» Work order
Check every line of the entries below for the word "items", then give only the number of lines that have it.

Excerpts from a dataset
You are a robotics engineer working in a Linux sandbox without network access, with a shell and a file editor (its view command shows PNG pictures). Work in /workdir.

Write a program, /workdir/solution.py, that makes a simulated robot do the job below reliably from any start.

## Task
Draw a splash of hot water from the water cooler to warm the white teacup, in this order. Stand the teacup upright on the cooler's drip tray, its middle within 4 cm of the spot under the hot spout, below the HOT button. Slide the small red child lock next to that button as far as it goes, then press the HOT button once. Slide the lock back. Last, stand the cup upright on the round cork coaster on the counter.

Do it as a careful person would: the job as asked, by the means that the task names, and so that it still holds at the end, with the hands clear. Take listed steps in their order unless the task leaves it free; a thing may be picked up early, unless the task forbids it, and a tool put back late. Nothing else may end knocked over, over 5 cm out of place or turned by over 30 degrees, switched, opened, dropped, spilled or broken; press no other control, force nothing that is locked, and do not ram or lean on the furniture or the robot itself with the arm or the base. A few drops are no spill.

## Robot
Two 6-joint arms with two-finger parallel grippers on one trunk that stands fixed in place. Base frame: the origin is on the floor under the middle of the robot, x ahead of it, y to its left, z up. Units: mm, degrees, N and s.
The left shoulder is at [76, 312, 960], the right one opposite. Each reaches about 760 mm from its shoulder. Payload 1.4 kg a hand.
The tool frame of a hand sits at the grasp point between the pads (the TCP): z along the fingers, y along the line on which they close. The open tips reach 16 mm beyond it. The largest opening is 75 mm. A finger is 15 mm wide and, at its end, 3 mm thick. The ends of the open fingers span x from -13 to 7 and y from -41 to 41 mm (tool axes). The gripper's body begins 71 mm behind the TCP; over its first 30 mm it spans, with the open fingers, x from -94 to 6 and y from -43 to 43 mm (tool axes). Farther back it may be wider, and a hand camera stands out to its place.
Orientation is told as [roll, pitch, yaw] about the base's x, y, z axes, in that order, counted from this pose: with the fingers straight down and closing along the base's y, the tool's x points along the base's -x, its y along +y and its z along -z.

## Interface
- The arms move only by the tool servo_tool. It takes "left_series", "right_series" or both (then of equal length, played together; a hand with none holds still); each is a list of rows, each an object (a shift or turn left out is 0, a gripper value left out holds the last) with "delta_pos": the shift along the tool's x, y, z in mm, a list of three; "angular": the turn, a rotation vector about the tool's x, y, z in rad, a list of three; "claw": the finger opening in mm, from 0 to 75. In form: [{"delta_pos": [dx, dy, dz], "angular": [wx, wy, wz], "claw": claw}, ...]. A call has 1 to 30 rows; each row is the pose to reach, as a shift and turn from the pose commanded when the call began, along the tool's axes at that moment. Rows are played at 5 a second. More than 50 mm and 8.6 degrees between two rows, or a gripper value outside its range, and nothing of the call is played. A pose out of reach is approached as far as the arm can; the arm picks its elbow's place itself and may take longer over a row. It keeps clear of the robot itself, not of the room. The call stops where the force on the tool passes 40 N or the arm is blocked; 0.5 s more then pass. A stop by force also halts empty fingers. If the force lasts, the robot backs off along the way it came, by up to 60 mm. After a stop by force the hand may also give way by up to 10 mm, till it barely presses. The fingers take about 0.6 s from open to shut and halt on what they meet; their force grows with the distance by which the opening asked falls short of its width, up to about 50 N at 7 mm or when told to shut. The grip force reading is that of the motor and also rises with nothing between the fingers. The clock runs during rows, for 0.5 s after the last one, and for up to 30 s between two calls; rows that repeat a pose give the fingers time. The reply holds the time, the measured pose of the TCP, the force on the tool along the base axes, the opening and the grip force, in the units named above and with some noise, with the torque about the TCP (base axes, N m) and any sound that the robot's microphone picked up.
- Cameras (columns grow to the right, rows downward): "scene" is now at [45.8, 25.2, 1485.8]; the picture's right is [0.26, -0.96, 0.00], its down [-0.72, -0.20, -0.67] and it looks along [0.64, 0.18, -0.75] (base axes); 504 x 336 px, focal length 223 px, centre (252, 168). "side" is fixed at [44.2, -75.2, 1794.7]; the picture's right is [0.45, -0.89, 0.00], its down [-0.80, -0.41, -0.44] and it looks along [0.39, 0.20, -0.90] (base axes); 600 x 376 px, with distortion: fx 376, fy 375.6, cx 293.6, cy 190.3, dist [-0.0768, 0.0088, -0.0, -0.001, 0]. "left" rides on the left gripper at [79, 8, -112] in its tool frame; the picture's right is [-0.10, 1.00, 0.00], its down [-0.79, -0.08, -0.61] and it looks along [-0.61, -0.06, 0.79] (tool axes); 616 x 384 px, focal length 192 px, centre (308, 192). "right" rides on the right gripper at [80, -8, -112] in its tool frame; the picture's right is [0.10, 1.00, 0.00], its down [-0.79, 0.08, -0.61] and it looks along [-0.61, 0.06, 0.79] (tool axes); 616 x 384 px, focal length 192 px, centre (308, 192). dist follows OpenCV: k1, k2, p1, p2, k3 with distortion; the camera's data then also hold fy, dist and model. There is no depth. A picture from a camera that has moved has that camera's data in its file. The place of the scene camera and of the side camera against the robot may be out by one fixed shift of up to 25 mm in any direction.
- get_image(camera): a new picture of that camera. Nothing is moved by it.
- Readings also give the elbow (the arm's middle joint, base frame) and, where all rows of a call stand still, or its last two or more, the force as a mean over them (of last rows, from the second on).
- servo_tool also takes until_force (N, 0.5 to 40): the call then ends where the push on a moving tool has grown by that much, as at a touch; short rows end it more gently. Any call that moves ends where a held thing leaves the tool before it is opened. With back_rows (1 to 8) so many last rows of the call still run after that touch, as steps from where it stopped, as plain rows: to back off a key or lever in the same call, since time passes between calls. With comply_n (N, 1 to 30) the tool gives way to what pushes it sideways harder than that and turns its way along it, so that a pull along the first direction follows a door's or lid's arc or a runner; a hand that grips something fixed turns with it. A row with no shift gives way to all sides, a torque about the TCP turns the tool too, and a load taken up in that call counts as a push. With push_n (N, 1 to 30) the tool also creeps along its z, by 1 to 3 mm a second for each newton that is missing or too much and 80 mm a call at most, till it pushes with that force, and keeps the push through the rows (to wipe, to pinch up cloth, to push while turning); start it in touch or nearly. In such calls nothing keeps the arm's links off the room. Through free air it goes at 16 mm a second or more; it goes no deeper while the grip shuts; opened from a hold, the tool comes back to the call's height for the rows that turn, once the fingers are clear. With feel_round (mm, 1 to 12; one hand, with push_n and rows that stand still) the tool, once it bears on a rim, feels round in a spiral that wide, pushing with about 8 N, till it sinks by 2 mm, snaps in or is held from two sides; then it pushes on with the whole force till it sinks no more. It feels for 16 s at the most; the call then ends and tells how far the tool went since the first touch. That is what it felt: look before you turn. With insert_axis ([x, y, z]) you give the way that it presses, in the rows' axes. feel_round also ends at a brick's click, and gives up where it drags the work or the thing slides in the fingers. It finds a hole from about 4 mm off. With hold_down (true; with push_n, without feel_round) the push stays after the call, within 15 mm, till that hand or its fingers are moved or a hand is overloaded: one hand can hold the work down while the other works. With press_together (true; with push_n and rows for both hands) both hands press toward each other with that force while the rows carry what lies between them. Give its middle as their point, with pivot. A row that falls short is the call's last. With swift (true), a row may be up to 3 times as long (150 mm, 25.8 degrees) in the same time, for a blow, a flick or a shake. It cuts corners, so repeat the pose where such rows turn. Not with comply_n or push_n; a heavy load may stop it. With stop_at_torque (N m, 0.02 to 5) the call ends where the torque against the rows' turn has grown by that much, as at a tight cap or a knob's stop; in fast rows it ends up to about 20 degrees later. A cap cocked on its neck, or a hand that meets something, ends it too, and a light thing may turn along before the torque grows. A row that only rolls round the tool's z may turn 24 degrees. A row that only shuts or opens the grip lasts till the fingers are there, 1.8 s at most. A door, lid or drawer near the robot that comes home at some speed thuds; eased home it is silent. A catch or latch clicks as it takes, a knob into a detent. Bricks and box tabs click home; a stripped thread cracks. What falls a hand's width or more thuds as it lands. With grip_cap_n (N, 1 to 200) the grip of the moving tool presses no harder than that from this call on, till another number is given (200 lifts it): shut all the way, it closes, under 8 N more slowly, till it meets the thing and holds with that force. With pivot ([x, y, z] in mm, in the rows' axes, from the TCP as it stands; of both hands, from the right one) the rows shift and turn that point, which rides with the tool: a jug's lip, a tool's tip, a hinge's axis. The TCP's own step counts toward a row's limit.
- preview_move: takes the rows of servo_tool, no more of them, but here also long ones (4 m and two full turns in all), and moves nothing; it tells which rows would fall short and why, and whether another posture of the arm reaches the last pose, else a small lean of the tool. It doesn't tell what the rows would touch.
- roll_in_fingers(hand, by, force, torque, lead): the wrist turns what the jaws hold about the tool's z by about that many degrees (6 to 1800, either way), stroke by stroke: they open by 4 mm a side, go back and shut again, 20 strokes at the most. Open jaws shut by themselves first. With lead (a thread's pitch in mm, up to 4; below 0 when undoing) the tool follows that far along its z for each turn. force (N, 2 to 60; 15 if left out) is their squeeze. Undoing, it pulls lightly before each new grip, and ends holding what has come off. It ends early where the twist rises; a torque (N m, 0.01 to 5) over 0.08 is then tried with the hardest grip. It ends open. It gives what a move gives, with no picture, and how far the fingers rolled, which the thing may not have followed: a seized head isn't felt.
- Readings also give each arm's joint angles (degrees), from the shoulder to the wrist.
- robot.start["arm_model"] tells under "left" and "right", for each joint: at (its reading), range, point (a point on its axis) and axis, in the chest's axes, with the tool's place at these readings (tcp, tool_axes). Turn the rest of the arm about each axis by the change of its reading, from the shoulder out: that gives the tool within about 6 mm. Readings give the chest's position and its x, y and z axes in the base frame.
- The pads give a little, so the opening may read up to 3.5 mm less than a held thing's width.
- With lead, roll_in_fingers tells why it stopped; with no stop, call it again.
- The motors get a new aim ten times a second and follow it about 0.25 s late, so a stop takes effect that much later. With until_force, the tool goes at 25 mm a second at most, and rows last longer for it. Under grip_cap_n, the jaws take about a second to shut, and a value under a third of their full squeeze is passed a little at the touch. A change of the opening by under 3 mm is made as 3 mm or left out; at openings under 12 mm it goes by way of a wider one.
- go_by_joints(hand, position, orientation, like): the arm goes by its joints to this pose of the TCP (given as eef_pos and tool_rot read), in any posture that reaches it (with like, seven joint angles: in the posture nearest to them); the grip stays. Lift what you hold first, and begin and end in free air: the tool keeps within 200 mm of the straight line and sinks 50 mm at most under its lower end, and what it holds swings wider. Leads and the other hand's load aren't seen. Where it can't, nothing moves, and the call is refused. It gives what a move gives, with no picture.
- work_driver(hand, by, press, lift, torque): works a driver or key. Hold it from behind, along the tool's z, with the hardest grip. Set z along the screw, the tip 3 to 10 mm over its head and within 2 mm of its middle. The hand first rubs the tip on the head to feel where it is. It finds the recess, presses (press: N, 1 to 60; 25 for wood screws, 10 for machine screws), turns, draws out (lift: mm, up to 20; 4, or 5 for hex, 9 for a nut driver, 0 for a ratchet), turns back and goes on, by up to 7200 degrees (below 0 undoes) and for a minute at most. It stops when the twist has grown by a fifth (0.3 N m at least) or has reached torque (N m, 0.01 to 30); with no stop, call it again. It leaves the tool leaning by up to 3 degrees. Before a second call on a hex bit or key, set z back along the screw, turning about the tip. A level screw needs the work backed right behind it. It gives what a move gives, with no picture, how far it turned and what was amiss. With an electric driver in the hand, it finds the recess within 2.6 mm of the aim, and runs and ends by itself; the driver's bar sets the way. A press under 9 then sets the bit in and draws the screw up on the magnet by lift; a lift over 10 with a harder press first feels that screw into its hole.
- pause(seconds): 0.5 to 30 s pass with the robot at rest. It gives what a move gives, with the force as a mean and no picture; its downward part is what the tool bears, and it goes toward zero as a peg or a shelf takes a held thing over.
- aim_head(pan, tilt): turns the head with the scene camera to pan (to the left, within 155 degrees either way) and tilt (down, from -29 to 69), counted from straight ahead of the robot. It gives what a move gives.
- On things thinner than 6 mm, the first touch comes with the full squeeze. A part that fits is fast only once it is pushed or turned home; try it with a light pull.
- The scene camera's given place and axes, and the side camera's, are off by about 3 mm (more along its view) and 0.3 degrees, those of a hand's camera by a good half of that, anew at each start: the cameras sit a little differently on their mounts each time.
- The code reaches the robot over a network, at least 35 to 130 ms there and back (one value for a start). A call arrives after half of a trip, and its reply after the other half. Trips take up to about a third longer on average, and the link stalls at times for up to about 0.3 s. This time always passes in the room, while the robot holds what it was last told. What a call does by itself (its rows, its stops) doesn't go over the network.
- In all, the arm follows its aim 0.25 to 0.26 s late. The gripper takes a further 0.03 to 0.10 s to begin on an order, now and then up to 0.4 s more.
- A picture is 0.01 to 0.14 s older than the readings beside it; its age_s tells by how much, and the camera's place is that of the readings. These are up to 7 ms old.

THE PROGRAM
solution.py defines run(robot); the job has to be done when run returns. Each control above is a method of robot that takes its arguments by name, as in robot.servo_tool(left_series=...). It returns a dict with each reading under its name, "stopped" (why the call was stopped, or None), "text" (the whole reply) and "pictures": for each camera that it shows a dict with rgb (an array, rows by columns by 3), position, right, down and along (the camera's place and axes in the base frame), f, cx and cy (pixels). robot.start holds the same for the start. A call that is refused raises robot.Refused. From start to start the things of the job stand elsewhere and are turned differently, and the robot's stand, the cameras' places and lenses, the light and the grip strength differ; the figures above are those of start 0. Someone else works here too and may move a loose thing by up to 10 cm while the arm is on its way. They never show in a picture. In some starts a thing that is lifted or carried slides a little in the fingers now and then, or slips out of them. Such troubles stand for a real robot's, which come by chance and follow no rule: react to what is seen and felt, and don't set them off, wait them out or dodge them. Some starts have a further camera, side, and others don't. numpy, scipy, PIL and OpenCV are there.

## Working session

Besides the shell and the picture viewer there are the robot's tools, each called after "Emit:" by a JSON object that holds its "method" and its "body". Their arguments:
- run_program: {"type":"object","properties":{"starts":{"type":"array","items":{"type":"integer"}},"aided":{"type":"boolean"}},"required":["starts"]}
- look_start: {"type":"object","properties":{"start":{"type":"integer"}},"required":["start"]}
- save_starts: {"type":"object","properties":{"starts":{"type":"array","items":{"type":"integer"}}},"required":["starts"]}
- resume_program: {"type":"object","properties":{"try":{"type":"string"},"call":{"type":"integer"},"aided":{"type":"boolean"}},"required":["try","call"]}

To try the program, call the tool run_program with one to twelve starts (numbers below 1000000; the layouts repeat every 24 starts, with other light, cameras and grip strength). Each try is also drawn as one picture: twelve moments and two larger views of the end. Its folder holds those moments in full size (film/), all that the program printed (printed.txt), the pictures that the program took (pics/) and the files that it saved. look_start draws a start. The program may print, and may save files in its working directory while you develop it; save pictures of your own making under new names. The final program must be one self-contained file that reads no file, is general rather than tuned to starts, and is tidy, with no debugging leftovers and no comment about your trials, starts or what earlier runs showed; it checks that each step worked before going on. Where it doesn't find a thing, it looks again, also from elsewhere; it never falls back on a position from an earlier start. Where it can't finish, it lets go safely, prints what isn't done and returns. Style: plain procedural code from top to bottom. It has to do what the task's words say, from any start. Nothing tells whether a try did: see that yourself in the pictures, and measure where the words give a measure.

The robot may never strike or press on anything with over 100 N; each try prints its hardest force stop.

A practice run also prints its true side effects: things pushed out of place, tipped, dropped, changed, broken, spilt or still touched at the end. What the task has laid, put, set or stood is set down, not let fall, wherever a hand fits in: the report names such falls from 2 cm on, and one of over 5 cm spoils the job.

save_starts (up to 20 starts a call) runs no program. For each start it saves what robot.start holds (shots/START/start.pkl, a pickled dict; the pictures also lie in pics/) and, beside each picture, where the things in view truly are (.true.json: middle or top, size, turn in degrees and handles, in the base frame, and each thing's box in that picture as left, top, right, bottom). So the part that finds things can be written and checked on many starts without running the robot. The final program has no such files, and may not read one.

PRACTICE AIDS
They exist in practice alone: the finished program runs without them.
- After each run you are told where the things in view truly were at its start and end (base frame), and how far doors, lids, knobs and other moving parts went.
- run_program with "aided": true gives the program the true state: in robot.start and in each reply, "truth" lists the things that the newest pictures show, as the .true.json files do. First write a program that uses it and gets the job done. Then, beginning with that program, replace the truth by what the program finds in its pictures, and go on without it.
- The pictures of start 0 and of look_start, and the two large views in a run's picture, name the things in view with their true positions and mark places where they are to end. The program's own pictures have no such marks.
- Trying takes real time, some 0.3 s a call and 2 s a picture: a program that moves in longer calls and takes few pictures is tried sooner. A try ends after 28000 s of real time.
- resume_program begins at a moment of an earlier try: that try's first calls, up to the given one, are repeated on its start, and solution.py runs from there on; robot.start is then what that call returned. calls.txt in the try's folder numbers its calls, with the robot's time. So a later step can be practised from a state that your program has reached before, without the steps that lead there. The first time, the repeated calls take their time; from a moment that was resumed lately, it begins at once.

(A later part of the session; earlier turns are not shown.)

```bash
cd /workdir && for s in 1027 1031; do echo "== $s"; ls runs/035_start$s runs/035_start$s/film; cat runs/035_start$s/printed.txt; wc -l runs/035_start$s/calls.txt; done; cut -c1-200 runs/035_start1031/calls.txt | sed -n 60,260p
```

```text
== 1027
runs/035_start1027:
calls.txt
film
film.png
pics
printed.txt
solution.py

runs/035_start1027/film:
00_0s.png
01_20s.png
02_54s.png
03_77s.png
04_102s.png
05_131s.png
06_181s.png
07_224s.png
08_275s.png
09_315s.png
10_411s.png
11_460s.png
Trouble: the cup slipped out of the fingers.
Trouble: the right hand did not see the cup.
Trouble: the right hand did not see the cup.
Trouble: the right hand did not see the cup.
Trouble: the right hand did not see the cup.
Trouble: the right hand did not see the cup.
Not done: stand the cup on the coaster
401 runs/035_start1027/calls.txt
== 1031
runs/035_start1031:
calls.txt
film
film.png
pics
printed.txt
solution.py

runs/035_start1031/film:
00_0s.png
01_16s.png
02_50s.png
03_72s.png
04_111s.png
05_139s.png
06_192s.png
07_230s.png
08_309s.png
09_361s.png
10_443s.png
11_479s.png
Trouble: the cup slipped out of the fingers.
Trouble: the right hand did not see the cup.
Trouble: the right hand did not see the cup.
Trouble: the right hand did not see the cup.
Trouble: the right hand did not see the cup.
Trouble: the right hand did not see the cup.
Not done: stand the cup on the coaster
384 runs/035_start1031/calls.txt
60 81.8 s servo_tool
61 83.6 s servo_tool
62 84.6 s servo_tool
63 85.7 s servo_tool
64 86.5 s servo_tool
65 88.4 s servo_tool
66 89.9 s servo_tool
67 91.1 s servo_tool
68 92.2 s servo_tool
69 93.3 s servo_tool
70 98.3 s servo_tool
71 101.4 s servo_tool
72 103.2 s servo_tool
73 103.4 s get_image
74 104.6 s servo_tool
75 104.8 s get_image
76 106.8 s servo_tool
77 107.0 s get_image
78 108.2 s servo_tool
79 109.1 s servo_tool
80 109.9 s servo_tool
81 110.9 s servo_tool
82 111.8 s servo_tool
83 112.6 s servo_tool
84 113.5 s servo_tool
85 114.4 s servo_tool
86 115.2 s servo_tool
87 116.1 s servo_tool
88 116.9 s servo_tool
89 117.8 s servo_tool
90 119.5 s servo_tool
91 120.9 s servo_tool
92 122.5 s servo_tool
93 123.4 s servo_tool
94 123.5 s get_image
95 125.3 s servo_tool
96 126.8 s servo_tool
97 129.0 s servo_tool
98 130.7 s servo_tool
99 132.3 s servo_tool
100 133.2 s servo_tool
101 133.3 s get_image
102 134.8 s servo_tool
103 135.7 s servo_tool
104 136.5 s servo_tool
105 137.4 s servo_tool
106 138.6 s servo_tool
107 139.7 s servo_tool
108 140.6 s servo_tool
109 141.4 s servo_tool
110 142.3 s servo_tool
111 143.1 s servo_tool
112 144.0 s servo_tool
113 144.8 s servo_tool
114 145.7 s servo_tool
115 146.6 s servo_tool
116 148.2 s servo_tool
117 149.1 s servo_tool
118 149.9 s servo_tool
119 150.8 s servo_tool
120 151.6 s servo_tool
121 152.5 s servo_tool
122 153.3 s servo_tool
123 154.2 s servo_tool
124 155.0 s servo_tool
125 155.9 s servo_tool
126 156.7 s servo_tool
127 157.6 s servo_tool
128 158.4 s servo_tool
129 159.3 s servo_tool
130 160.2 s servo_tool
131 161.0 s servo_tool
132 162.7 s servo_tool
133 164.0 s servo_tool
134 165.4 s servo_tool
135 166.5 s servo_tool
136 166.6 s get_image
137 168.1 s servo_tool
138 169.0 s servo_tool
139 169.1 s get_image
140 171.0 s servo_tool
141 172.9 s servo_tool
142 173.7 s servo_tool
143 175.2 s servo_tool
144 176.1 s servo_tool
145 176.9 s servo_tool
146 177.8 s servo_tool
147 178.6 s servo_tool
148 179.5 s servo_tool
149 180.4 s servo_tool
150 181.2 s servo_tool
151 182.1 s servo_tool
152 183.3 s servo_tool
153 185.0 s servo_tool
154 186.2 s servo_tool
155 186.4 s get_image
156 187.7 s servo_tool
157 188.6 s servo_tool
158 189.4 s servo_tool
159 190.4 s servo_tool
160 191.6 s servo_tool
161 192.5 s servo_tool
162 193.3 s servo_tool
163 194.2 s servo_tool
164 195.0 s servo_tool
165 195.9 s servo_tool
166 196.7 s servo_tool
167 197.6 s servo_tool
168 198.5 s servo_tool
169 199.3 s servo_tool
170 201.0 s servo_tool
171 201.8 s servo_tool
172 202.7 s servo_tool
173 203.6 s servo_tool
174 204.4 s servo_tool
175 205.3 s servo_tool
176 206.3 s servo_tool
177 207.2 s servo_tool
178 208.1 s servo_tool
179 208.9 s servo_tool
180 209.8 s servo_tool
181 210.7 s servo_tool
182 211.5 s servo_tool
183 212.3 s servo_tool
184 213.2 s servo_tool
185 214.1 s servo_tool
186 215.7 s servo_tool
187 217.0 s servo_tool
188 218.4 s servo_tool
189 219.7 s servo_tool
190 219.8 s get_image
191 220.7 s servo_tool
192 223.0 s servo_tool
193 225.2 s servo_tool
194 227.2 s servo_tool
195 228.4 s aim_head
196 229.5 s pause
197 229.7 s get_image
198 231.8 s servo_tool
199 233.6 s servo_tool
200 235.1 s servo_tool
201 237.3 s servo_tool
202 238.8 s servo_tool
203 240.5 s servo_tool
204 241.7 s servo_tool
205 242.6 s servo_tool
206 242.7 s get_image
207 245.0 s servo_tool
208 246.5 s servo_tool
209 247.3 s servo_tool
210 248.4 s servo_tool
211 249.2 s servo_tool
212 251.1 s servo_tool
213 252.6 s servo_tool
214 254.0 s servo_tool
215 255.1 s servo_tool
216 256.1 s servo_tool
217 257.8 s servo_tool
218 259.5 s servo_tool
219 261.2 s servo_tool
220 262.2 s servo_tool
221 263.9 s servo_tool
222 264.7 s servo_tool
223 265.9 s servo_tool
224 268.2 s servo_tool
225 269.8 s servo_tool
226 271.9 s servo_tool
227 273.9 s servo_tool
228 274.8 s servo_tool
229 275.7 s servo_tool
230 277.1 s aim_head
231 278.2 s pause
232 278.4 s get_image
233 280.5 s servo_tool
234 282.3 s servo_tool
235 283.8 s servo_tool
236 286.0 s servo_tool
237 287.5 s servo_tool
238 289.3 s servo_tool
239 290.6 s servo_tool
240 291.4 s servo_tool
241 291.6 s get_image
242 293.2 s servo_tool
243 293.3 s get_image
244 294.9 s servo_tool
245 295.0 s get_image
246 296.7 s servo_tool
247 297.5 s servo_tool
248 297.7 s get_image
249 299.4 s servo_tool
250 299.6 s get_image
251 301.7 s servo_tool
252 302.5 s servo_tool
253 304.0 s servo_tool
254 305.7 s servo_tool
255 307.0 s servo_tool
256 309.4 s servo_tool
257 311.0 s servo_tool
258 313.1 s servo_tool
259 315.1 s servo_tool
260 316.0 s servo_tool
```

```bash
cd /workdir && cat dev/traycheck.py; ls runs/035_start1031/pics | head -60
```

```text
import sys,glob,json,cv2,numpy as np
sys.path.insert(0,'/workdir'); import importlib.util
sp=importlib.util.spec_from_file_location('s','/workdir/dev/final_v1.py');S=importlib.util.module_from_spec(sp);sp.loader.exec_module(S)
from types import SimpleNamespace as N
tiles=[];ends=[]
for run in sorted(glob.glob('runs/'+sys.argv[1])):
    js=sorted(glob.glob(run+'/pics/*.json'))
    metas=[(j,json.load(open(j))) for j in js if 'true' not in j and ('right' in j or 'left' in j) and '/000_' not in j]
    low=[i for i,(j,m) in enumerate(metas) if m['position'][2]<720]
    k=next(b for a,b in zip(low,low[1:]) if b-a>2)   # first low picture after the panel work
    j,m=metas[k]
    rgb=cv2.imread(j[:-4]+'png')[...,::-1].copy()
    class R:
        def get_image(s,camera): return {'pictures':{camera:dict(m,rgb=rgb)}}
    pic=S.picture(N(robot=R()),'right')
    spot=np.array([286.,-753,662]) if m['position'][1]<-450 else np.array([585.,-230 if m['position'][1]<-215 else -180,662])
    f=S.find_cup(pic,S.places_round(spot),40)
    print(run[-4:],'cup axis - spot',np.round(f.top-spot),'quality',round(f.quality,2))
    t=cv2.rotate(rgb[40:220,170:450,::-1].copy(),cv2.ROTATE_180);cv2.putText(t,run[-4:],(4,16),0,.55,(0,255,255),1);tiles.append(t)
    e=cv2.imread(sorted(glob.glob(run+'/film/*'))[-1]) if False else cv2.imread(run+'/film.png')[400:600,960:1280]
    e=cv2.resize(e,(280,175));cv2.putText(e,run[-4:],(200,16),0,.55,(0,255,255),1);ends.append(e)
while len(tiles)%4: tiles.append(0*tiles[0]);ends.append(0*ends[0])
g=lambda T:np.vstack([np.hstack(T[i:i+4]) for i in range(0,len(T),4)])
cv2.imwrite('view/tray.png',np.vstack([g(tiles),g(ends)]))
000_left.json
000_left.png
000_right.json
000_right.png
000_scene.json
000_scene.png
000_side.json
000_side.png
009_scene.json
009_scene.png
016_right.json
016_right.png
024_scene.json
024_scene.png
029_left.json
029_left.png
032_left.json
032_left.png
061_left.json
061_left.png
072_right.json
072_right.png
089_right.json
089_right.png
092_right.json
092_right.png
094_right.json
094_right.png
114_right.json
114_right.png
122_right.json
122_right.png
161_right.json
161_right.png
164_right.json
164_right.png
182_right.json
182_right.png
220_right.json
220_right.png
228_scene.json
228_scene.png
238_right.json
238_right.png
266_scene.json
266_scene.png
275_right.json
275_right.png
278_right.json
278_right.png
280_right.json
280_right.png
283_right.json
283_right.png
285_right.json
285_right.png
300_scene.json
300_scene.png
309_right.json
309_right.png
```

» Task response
2